— Может и не со зла, а из-за необходимости? На корабле не осталось продуктов. Мы доели последние крошки. Значит, весь запас оно скормило Евгению.
— Ты плохо знаешь Хо. Доброта и понимание — это не про него. Пока Женька был нужен Хо, оно сохраняло ему жизнь всеми силами. Теперь же, когда надобность в нём отпала, оно выбросило его, как ненужную вещь. Как замученного лабораторного зверька.

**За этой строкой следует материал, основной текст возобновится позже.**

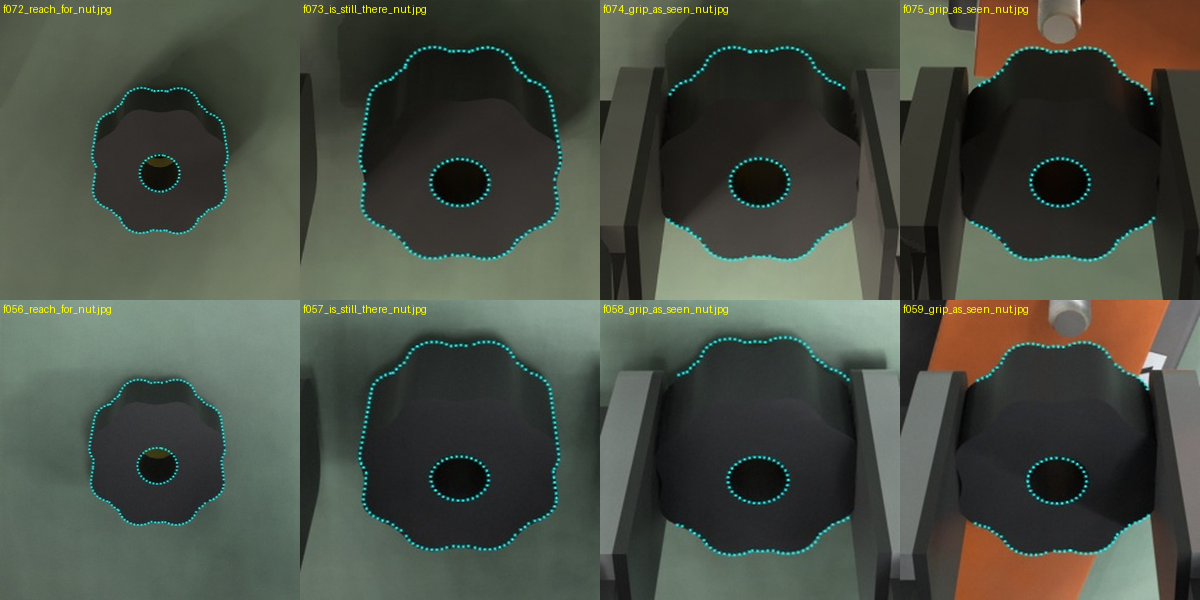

— Вся стена исписана. Он постоянно делал какие-то записи. Сначала карандашом, а потом, вон, гвоздиком каким-то царапал. Видимо, карандаш закончился. Какие странные записи.
— Изучить бы всё это. Жаль времени нет.
— Изучать бред сумасшедшего?
— Прекрати так о нём отзываться. Он был не сумасшедший.
— Прости. Но мне кажется, что вся эта философия — полнейшая ересь.
— Не спеши вешать ярлык ереси на то, что не можешь понять.
—
— Любая попытка выразить запредельное в той или иной степени напоминает бред. К сожалению, он уже не сможет нам объяснить, о чём делал свои записи.
— Он что-нибудь сказал? Перед тем, как…
— Ничего вразумительного. Боюсь, что его рассудок был уже повреждён, — скрестив руки на груди, Ольга рассматривала исцарапанную решётку маленького вентиляционного оконца, зиявшего над кроватью возле самого потолка.
— Что например?
— Какой-то бред. «Когда у одних солнце стоит в зените, у других оно находится в надире». Где-то я уже слышала подобную фразу. Но где? Не могу припомнить.
— Хм. Со мной парень в яхтклубе занимался. Татарин. Надир Абубакаров.
— Надир — это точка на небосклоне. Обратная зениту.
— Да в курсе я. Просто вдруг вспомнил это имя… А чем тебя озадачила эта фраза?
— Вот, пытаюсь понять. Неспроста же он мне её сказал. Наверняка намекал на что-то. Но вот на что?
— По-моему, ты придаёшь этой бессмыслице слишком большое значение, — Гена накрыл лицо Евгения краем одеяла. — Покойся с миром, человек-загадка.